Salty Landlord Sues Review Site Over Dubious Comments

philadelphia

A spurned landlord is suing a landlord review site over some dubious comments left by former tenants.

There’s something to be said about calling an ace an ace, but a slumlord generally doesn’t like being called a slumlord. Whether or not a particular Philadelphia landlord is worthy of that distinction is the subject of a lawsuit being brought against the website WhoseYourLandlord.com (yes, that’s ‘whose’ and not ‘who’s;’ yes, there’s a reason; more on that later), which describes itself as “Yelp for renters.” WYL was founded by Ofo Ezeugwu, a Temple grad, and the startup has been praised by the New York Post, Tech Crunch, ABC News, and Philadelphia Magazine. According to the site, WYL uses “the possessive form of the word ‘who’ because [they’re] giving renters ownership of their living situation by putting housing in their hands.” Apparently, WYL is giving renters too much power for Peter Crawford, whose whole basis of suing WYL is predicated on some dubious comments left by anonymous commenters.
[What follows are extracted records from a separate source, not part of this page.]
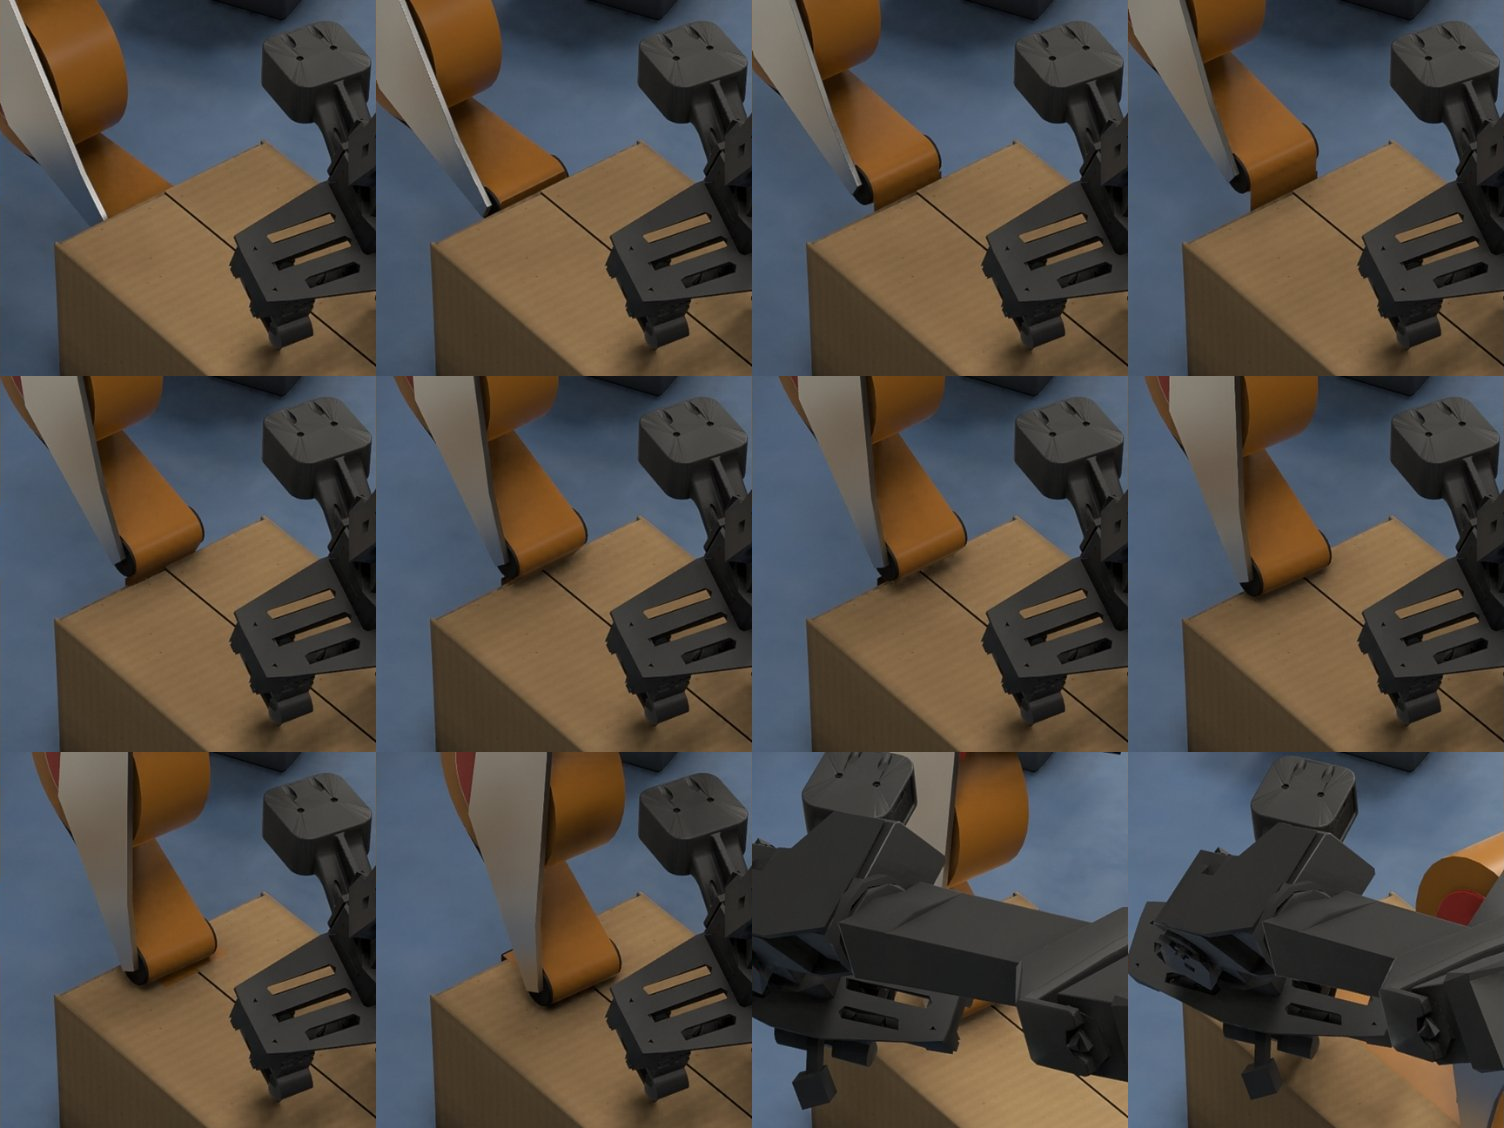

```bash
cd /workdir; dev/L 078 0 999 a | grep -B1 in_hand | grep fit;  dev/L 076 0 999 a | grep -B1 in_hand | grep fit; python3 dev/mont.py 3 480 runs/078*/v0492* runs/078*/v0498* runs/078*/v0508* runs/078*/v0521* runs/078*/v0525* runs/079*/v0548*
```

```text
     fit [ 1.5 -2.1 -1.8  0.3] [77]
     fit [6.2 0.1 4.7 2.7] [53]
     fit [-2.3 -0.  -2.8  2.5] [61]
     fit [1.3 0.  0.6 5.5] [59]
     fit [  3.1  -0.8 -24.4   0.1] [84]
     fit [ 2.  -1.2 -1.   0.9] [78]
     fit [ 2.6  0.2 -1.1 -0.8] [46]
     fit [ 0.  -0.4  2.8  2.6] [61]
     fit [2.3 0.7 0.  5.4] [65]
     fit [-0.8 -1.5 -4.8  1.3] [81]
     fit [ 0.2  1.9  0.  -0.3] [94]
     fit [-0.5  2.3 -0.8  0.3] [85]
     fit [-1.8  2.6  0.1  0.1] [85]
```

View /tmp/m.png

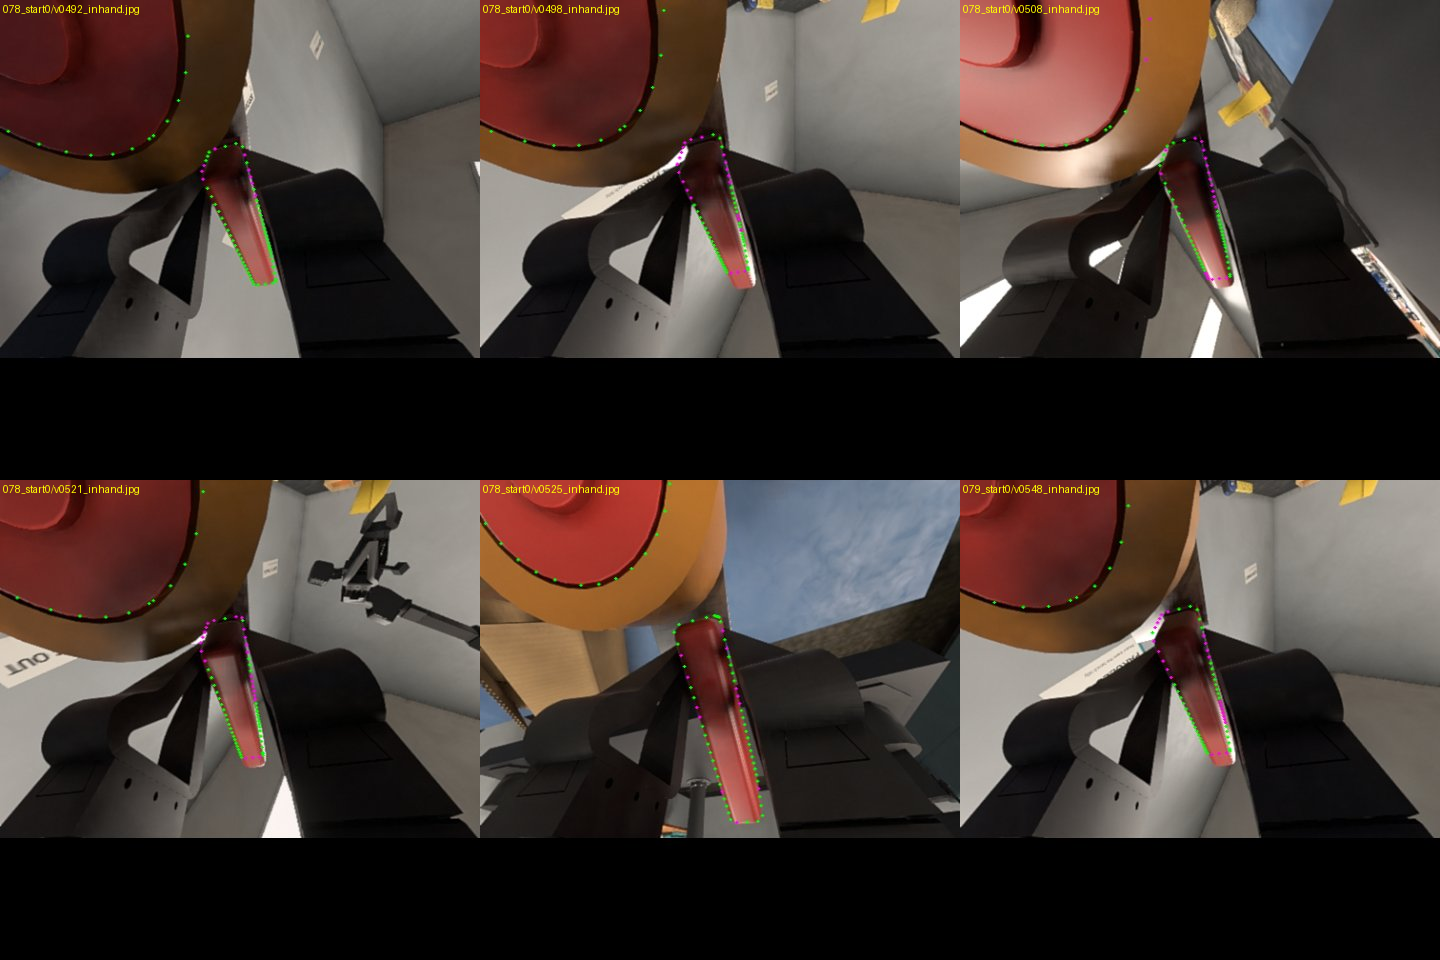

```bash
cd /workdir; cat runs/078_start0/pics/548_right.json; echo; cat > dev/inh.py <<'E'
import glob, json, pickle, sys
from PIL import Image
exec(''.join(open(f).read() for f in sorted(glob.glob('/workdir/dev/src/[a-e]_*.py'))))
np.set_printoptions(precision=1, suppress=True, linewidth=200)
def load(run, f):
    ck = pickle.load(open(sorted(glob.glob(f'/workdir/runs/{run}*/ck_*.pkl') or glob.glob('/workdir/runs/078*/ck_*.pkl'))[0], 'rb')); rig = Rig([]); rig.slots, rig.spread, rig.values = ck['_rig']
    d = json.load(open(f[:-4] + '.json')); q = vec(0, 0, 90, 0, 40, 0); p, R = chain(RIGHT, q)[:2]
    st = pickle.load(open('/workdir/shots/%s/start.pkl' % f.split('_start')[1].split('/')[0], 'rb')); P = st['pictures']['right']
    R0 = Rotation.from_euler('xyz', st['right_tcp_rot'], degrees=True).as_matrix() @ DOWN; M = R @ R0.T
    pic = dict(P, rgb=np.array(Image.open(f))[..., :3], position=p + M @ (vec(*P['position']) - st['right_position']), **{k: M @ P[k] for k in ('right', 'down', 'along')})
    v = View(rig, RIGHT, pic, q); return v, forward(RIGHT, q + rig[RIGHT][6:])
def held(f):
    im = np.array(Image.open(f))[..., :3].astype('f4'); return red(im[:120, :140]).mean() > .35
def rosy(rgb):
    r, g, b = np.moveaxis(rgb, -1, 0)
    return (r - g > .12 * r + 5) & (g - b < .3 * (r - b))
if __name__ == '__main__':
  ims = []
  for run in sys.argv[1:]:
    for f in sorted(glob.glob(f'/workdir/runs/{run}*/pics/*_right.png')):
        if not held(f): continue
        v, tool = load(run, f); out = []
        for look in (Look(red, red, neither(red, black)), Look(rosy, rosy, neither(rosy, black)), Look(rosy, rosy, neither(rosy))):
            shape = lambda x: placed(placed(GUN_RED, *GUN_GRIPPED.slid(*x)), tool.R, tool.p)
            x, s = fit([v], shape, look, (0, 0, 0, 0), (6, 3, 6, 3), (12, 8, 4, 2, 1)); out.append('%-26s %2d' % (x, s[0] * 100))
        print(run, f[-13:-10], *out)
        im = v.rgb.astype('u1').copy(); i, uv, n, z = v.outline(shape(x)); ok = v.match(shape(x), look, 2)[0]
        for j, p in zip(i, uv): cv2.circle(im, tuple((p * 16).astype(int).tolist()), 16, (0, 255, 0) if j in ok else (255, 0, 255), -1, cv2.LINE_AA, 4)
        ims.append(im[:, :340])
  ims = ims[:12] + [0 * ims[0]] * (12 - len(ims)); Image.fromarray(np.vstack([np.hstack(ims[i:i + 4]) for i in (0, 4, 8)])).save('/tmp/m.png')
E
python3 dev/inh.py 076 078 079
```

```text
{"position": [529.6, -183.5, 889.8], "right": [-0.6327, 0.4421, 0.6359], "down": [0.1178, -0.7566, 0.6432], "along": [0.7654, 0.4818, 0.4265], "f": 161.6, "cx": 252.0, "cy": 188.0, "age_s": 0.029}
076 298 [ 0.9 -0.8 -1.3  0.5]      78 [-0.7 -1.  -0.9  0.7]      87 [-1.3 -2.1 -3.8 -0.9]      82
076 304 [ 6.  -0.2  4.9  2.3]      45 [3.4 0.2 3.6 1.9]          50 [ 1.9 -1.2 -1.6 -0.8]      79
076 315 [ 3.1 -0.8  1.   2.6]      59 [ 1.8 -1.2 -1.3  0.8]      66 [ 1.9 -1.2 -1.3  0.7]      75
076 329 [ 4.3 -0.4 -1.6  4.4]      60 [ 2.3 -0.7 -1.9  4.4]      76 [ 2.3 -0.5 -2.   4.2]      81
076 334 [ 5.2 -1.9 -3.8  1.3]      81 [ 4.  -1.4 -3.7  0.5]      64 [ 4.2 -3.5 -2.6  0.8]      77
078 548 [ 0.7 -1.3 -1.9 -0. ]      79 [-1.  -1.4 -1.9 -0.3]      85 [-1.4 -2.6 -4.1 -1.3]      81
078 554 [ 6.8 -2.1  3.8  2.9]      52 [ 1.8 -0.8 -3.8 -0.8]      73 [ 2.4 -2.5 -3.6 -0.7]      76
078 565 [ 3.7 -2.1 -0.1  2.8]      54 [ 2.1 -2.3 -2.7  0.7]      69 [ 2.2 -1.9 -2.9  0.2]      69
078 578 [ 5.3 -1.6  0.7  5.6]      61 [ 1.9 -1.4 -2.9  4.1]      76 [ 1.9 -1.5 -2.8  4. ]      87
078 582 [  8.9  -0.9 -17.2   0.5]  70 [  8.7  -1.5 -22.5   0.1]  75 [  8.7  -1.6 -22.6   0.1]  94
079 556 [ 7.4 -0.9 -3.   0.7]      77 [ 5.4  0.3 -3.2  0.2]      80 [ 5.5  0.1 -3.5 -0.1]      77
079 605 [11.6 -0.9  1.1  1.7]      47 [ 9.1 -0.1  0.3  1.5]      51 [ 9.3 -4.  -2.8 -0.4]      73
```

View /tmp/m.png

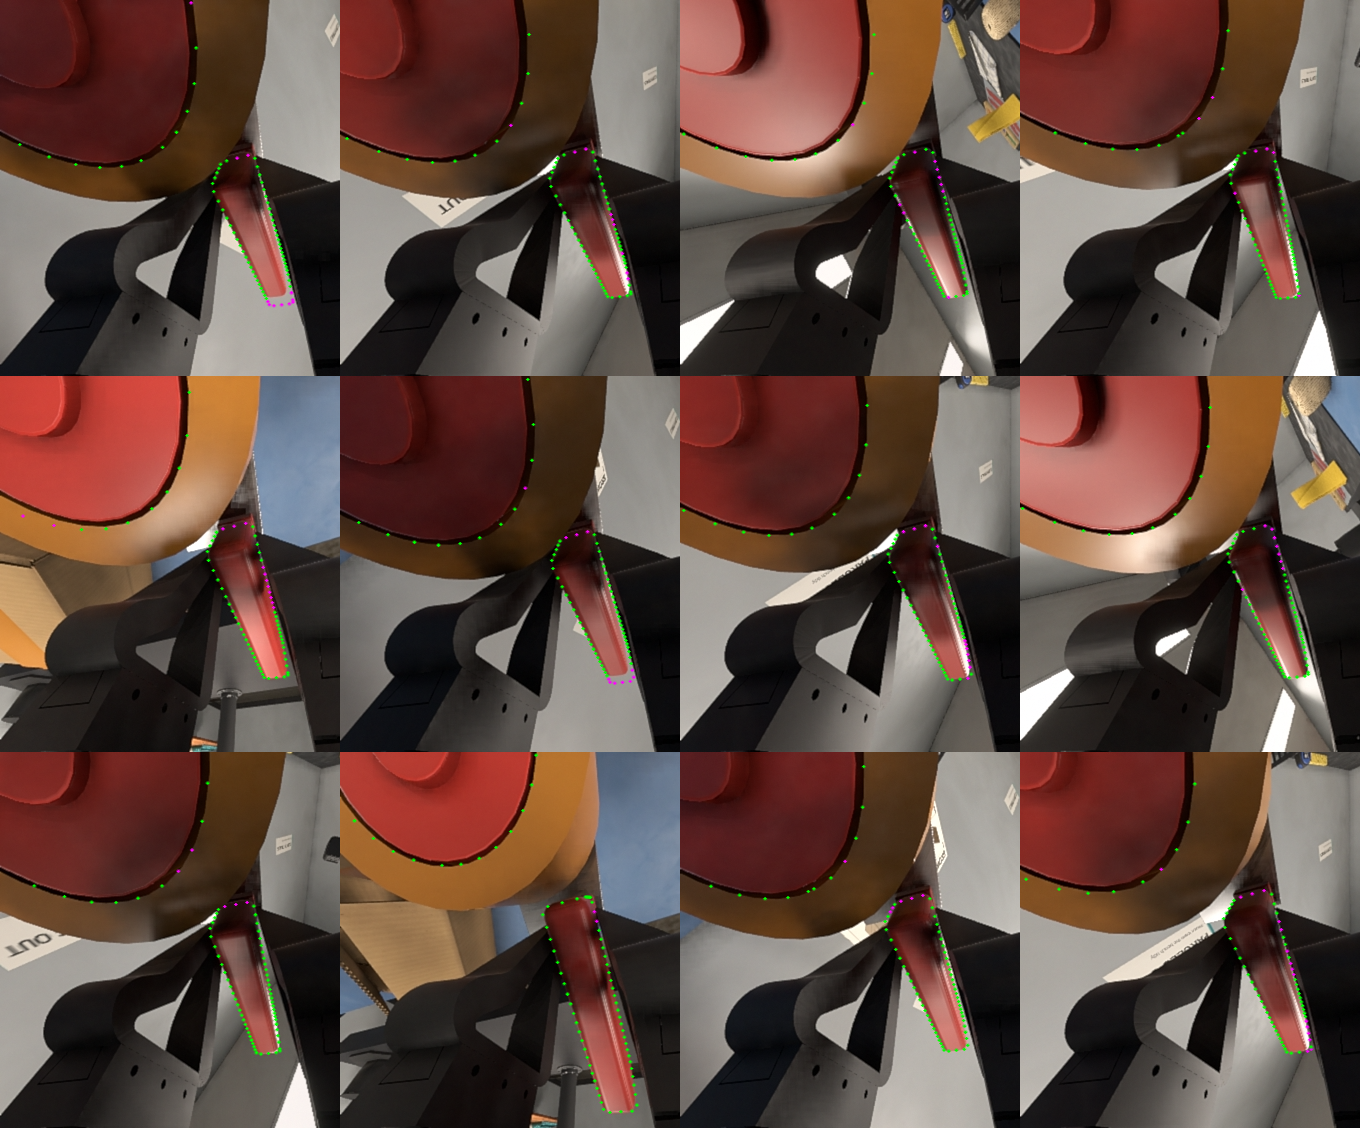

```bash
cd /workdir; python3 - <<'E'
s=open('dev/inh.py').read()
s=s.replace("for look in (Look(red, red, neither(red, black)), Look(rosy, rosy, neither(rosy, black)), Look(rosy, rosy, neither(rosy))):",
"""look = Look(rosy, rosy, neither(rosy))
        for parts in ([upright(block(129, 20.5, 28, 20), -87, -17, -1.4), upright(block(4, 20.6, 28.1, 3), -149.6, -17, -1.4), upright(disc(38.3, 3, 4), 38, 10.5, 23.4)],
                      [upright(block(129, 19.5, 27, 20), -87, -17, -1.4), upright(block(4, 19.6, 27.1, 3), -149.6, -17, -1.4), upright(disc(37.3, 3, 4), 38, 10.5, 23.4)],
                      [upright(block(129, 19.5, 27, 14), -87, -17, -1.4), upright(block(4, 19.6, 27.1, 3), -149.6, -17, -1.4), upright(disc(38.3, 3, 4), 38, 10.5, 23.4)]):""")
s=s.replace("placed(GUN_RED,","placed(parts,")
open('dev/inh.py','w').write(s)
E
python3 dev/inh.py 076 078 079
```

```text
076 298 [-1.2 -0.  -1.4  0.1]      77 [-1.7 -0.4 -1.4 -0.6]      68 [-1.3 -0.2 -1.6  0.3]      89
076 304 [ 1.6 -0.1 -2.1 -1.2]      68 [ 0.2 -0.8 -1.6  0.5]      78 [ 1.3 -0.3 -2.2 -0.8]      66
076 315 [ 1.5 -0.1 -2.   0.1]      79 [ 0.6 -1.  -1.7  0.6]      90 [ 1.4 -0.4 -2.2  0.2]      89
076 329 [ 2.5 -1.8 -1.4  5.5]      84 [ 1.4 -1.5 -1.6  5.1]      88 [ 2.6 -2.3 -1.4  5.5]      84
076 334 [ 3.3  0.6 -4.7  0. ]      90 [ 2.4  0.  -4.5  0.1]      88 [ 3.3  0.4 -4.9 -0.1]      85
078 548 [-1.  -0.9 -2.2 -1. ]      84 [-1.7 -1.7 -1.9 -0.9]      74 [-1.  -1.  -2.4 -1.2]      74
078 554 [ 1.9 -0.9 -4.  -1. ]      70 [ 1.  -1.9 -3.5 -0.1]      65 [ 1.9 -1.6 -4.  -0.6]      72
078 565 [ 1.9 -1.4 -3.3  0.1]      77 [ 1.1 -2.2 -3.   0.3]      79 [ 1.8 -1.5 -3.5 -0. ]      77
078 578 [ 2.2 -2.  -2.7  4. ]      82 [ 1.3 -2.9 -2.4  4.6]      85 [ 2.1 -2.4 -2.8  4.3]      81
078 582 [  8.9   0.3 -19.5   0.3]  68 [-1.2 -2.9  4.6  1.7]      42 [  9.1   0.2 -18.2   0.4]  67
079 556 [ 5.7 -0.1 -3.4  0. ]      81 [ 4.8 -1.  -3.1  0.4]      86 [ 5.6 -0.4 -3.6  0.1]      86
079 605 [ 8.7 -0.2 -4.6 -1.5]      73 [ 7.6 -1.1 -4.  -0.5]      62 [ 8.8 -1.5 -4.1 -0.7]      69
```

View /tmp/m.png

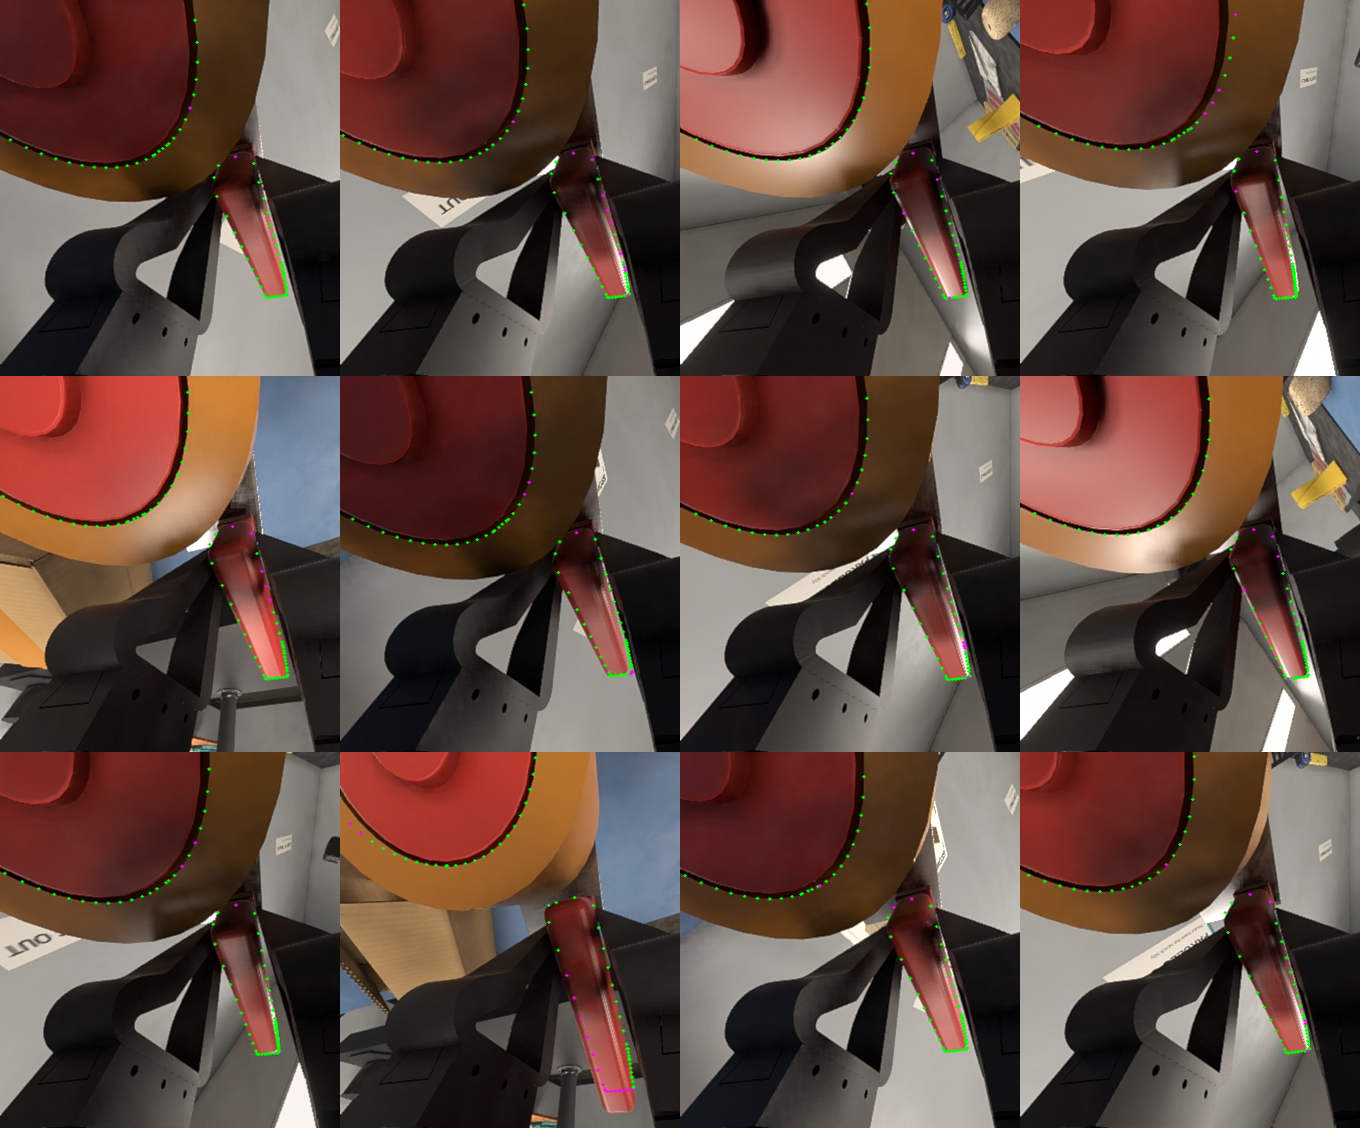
On Crawford’s page on WYL, he is accused of taking renters’ deposits without good reason, of having bedbugs in some of his units, not keeping properties safe, and of – this is a direct quote – being a “psychopath.” The comments led to Crawford being rounded up as one of “2017’s WORST Landlords in Philadelphia” on the WYL blog. On one hand, commenters on WYL are not screened, and there’s no means of verifying if their reports are true. On the other hand, where there’s smoke there’s usually fire, and it takes more salt than a truck full of Morton’s to sue a rate/review site for comments left about oneself or one’s business.

In the exact words of the suit, quoted by Philadelphia Magazine, WYL’s “failure to investigate the truth of these statements prior to publishing them was done in reckless disregard to Plaintiffs’ reputations and the truth. Particularly, when those statements are used as a reference to justify calling [Peter Crawford] one of the worst landlords in Philadelphia, Pennsylvania.”

Apparently Section 230 of the Communications Decency Act covers websites’ butts for “user-generated content,” but WYL’s choice to aggregate the bad reviews and repackage them into content for their blog and social media may actually be cause for action.

Crawford’s lawyer told PhillyMag that he first aimed a cease-and-desist at WYL in December, but there was no comment from the site. The negative reviews of Crawford and the “Worst Landlords” blog post remain active.

The suit requests that WYL take down the comments about Crawford, as well as pay him $120k in “injuries” as well as lawyers’ fees. In my opinion, this whole thing is completely ludicrous. Now I’m waiting for my jerk of a stats prof that I burned on Rate My Professors in 2006 to come back to haunt me. I don’t have access to the “lmfao” emoji on this keyboard, but just imagine that I spammed it right here.